(四) 一击(2/2)
一个平平常常的中年斗笠汉子,穿着身平平常常的布衣,收拾得倒也干净整洁,近得身前,纳头便拜:
“小民家中所生的这件祥瑞,非赵伯之贤,不足以观之。”
他的头低着,右手小心地探向怀中,摸着些什么。
赵无恤略近了几步,微微俯身,凝视着他的右手。
曲纛戎辂周围,成千上百的百姓私甲,也都不错眼珠地盯着那人的怀,那人的手。
那人的左腿依然跪着,右腿却弓了起来,腰板也挺了挺,右手做势,便要从怀里探出。
“主公小心!”
一声惊呼陡地在人丛上空炸起,众人都不由地一愕。
一道白光,两道人影,一片血飞。
赵无恤推开紧扑在他身上的高赫,抖了抖锦袍,看看身上,又看看周围。
高赫剑眉紧缩,面色惨白,满身浴血,一条小臂,已被白刃刺断。
那个斗笠汉子被张孟谈死死按倒在地上,虽然拼命挣扎,却哪里动弹得半分;一柄再寻常不过的斩草刀,折作两截,跌落在尘埃。自己的身上袍上,却干干净净,未沾得一丝血迹。

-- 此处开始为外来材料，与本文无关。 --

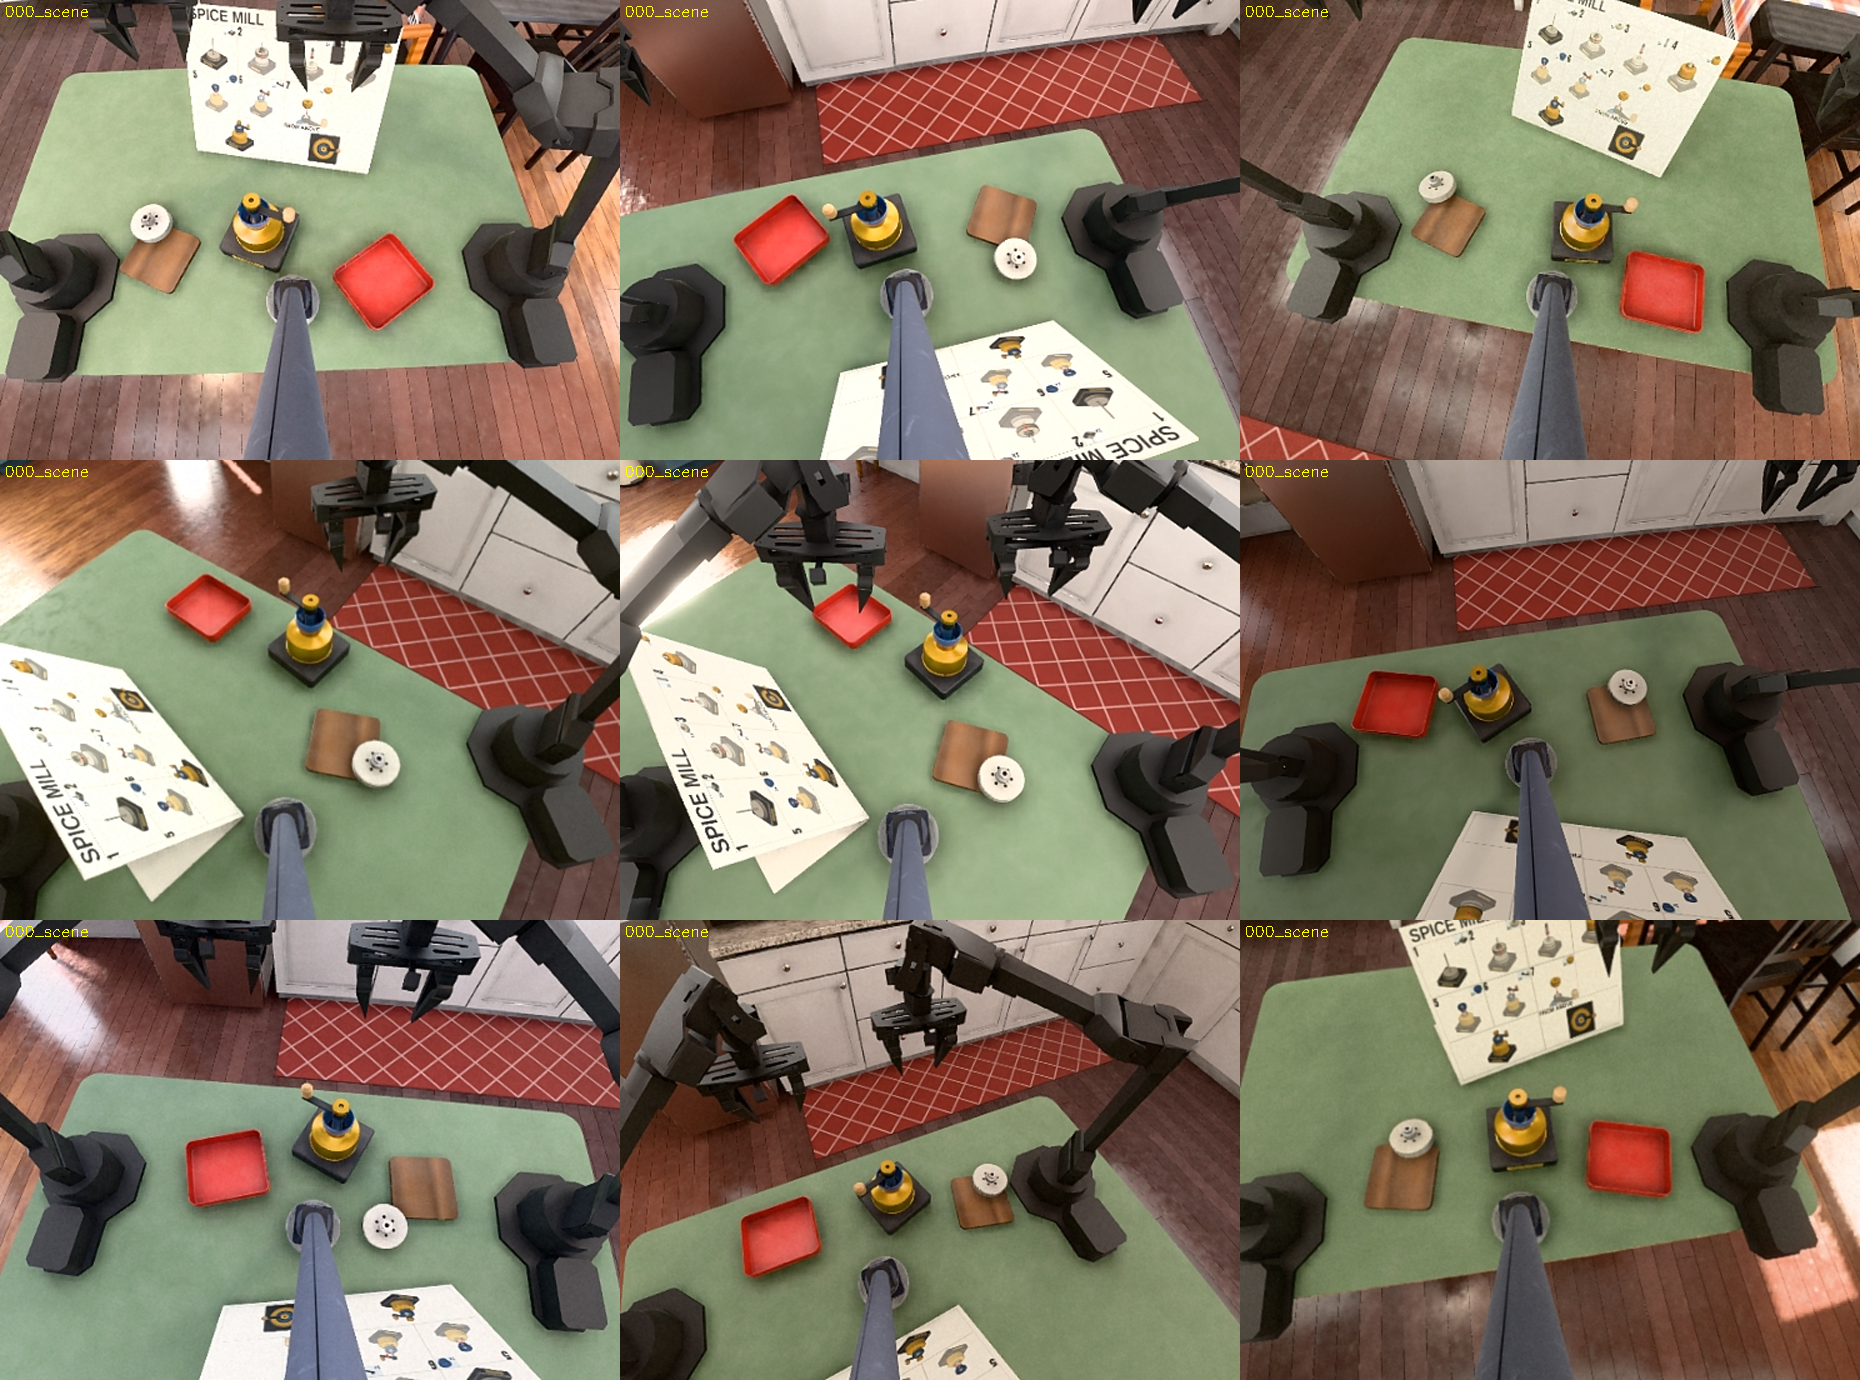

他满意地看了看张孟谈和高赫,随手抢过一支长戟,挑落了那汉子头顶的斗笠:
“豫让,原来是你。”
豫让吃力地抬起头来:
“赵无恤,我意在为智伯复仇,今事不成,有死而已!”
甲士们的手纷纷按向剑柄,围观的百姓或张大眼睛,或捂住脸孔,却都不由地踮起了脚跟。大家都等着赵无恤的一声令下。
可赵无恤却仿佛一时拿不定主意似的,一双眼睛,不住扫视着众人。
往常这时候,第一个开口的总是张孟谈,可今天不知怎地,他一直沉吟着,迟迟不肯进言。
“主公。”说话的是高赫。
他的脸色更惨白了,左手死死按住右臂的创口,声音却一如既往地平静:
“这样的刀随处都有,这样的人心却是难得一见的。”
赵无恤点点头:
“豫让,我若放了你,你肯为我效力么?”
豫让不答,只是哼了一声。
“不肯也罢了,你去吧,下次再行刺,定斩不饶,听见了没有?”
“我还会来。”
这是豫让走时,留下的唯一话语。
“万岁!万万岁!!”
队中甲士门客,圈内百姓耆老,突地迸发出雷鸣般地欢呼,久久回旋不散。
“真是好汉子……他刚才若是肯降,只怕早就身首异处了。”
赵无恤的曲纛戎辂已远远得只望得见一点影子,张孟谈一面给高赫裹着臂上,一面喟然叹道。
高赫惨白的脸上浮过一丝笑意:
“我知道,他决不肯降的。”
旌旗,仪卫,车马,猎犬,早已不见了踪影,那振臂欢呼的人群连同他们久久回旋不散的欢呼,都已散作那旷野中,一缕缕缥缈的春风了。
太阳已高,春耕的人儿们也已开始了一天的忙碌,惟有一茎断臂,几滴献血,静静掩映在露水消融了的茵茵浅草之间。